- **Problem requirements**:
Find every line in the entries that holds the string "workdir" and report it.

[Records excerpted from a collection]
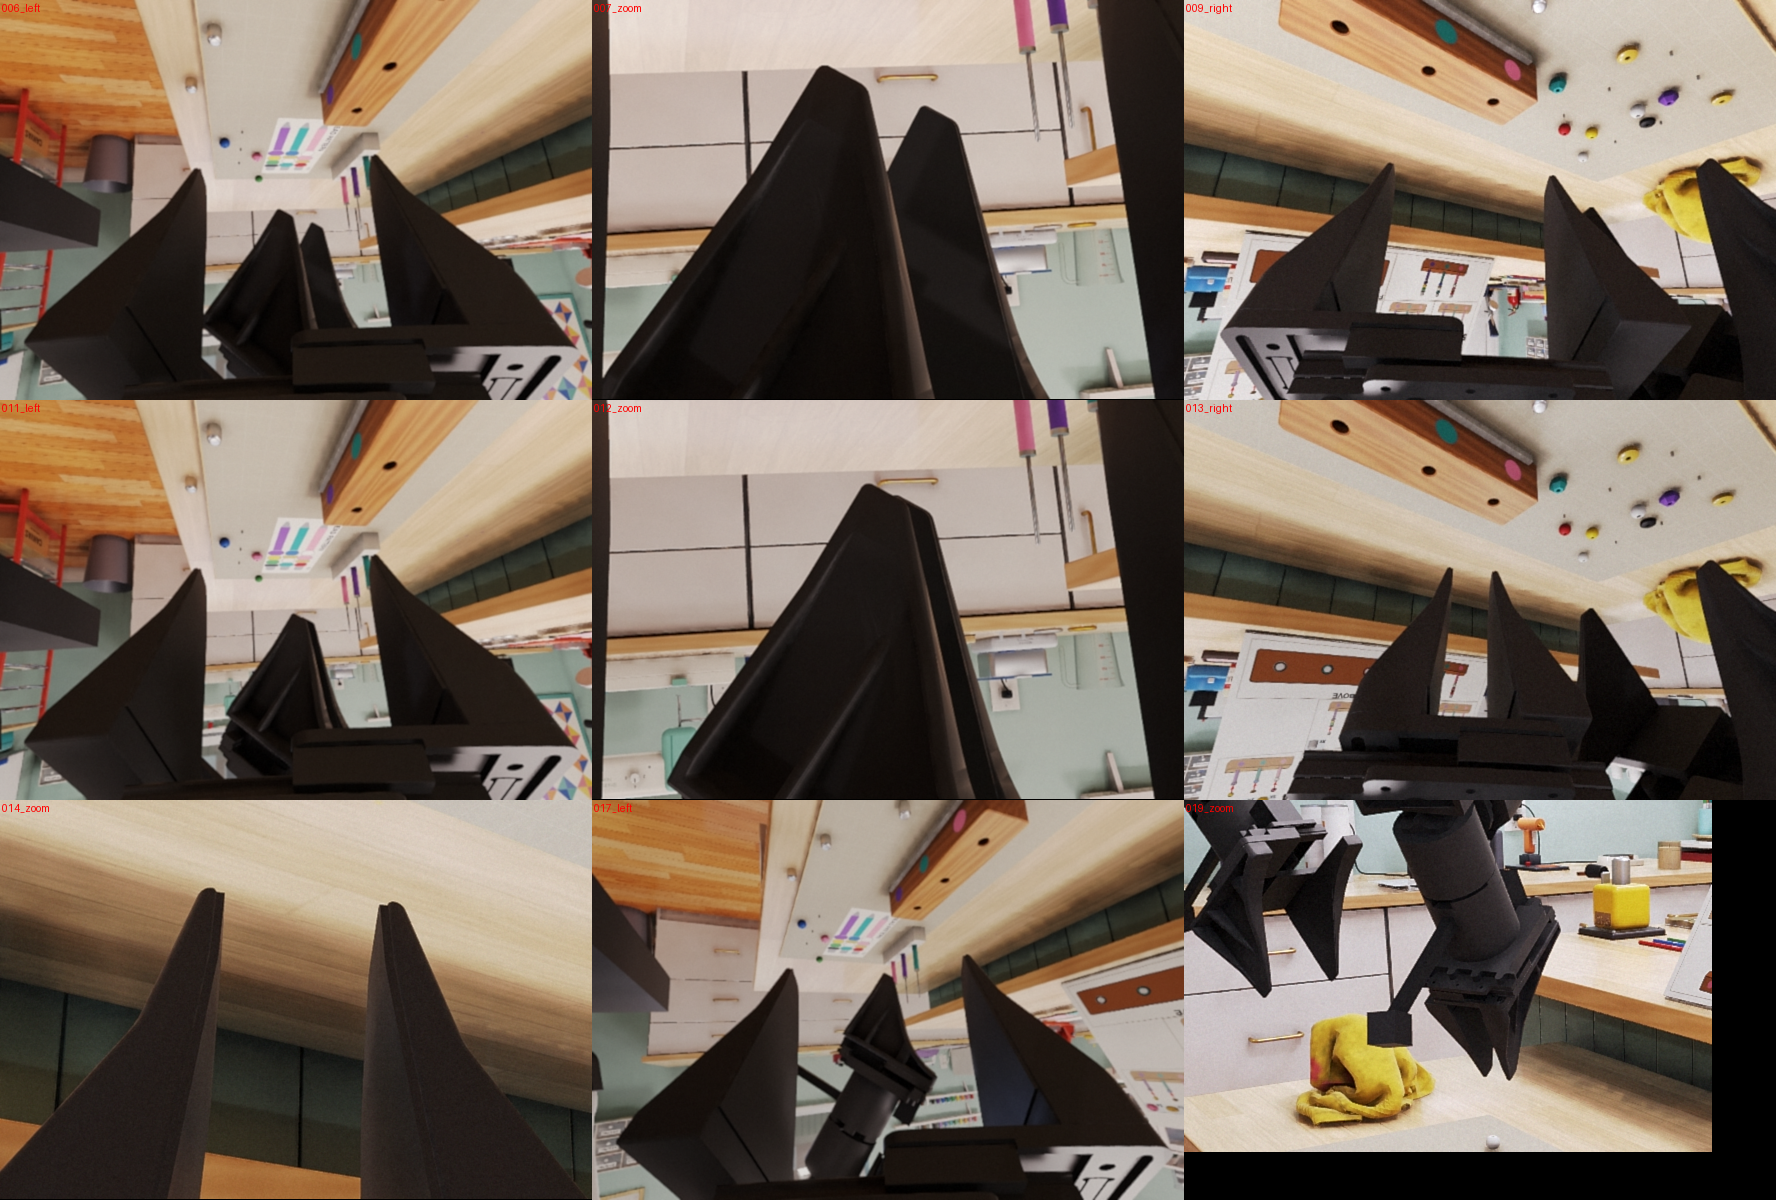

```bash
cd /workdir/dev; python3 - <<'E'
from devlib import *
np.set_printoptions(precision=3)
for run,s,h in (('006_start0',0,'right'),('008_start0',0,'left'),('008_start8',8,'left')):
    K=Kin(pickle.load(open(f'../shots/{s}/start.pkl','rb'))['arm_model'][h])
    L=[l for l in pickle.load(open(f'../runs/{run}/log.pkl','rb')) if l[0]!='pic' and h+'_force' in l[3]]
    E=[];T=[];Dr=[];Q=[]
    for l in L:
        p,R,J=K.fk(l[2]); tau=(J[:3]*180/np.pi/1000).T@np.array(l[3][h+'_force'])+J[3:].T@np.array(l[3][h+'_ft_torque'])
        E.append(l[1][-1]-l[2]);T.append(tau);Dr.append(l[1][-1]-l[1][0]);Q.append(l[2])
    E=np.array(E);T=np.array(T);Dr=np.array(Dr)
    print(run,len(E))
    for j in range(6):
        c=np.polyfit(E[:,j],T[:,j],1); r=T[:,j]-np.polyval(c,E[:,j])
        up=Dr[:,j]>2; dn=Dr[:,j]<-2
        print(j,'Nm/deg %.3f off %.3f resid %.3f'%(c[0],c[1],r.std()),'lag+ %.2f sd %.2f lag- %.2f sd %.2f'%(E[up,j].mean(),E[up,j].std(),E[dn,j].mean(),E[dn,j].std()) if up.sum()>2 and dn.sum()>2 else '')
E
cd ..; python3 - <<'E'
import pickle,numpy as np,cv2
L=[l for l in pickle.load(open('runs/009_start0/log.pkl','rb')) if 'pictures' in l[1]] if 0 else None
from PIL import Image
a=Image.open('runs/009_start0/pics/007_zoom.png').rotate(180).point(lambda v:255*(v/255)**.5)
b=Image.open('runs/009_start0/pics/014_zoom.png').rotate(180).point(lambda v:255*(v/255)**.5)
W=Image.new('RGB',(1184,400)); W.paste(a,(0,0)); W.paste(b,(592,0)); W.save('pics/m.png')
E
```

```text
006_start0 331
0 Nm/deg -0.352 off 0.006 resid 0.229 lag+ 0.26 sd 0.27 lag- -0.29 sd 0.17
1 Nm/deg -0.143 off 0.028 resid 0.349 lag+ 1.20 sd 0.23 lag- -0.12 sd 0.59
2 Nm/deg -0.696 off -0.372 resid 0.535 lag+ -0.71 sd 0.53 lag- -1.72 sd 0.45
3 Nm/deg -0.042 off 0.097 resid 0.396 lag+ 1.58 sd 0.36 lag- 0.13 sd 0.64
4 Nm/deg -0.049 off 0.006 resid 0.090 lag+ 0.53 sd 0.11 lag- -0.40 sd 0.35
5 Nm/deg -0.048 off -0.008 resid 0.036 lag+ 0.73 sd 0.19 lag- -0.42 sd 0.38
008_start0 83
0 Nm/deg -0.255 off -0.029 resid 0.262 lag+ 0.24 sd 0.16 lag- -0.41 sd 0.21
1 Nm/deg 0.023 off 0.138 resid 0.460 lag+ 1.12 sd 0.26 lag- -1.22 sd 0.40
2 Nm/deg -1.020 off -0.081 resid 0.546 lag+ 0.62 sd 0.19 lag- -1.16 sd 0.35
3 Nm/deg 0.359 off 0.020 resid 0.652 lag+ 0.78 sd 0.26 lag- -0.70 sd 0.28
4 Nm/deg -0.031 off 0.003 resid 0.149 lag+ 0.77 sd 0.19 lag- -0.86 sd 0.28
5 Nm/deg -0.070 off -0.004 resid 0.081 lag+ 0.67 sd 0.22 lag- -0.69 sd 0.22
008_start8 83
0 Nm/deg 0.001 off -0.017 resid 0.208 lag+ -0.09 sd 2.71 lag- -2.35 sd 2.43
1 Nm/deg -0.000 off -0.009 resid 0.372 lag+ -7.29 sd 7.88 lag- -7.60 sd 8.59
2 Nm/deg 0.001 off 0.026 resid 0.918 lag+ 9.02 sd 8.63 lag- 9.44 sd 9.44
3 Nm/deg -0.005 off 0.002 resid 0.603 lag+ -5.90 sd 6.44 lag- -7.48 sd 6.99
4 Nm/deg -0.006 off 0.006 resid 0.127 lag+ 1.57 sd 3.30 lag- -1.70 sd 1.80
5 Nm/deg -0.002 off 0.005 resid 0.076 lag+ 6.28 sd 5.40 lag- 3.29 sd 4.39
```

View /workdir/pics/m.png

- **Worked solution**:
cd /workdir/dev; python3 - <<'E'
View /workdir/pics/m.png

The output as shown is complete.